John Smith, le professeur d’études religieuses du lycée, s’est présenté à notre porte avant que nous ayons eu le temps de le dénoncer. Il s’est excusé auprès de Gillian et moi et il nous a montré une copie de la lettre qu’il a envoyé au directeur du lycée dans laquelle il admet a culpabilité et démissionne immédiatement. Il a ensuite quitté la seule ville où il a vécu pour commencer une nouvelle vie. Nous n’avons rien envoyé à ses parents ou sa petite amie qu’il laissait derrière lui. Il a été le seul à s’excuser.

Nous avons pris une certaine revanche sur nos amis et nos voisins. Nous avons établi une liste de certaines choses que nous savions sur eux et nous l’avons diffusé. C’était génial de voir par la fenêtre du salon l’une des voisines les plus méchantes de la rue sortir de chez elle avec une valise et partir sous le regard de son mari et de ses enfants. Ceux-ci semblaient même heureux de la voir partir. Je ne suis pas sûr que son amant allait être aussi content de l’accueillir si c’est là où elle allait.

Nous avons créé un blog qui a bientôt eu plus de cent mille abonnés. Les photos des salauds qui ont accepté les offres qui leur ont été faites ont été publiées sur ce site. Des images d’eux en « action » lorsque nous les avions ont été publiées aussi. Des mises à jour ont été aussi ajoutées avec ce qui leur arrivait. Les épouses ont posté des commentaires sur les vengeances qu’elles avaient établies pour leur mari, avec parfois des photos désopilantes. Par exemple il y a eu l’image de cet homme se faisant déculotter en plein milieu du supermarché local.  
 
Certaines « victimes » du blog m’ont contacté à plusieurs reprises pour me supplier d’enlever les articles les concernant. Ils se justifiaient en disant que c’était injuste que cala affecte leur vie. Je suppose qu’ils n’ont rien compris.  L’un d’eux a même essayé de nous traîner devant le tribunal. Le juge lui a ri au nez et lui a fait payer tous les frais ainsi que des dommages et intérêts. J’attends toujours l’argent.

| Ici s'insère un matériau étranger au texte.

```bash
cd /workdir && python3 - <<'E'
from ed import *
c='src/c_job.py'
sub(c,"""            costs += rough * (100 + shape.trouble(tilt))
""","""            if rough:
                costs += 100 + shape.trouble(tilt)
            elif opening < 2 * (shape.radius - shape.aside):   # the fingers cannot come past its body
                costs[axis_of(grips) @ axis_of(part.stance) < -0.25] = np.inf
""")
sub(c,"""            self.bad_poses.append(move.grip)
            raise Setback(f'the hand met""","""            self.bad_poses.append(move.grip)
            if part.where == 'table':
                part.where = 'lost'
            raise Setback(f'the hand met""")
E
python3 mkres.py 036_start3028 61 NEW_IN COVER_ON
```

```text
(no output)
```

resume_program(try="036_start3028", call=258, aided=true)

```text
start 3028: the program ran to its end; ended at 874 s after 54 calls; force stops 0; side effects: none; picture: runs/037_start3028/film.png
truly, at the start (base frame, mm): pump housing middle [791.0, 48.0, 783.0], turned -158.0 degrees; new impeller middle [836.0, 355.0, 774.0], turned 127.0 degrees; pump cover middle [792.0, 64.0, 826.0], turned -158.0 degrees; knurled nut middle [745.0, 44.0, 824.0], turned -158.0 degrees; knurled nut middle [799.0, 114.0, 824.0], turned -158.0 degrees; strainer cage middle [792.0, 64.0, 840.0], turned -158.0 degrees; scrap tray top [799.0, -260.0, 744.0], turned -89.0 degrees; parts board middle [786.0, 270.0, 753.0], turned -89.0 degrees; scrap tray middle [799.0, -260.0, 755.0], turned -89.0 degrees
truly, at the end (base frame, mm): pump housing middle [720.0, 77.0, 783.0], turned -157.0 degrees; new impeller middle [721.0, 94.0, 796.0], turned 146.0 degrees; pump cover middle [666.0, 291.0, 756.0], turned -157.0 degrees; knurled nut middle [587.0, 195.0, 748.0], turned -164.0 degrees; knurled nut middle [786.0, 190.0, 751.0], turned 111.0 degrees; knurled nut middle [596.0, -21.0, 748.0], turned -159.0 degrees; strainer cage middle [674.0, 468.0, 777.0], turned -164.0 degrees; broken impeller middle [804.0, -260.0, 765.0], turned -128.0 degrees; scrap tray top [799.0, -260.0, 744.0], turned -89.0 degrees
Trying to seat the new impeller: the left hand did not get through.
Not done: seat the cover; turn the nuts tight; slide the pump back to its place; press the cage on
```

En soupirant, je regarde à nouveau le message de ma femme sur mon téléphone. Je sais que je dois y aller, sa santé m’intéresse quand même. Je me dirige alors vers la porte en avertissant Gillian que je la retrouve là-bas.

Une heure et cinquante minutes plus tard, je suis assis à côté de mon ex-femme dans le bureau du médecin. Nous sommes là depuis cinq minutes en attendant que le docteur vienne et nous donne les résultats. Gillian n’arrête pas de bouger sur sa chaise, croisant et décroisant ses jambes, lissant sans arrêt sa jupe en tartan bleu et vert qu’elle porte, tirant sur ses collants, et essayant de trouver quelque chose à faire en attendant. Pour la troisième fois elle sort son téléphone, cherche à faire quelque chose dessus et le remet dans son sac quelques secondes après.

Finalement j’en ai assez. J’attrape sa main et je lui dis sévèrement :

- Reste tranquille, tout va bien se passer. Calme-toi et l’attente passera plus vite.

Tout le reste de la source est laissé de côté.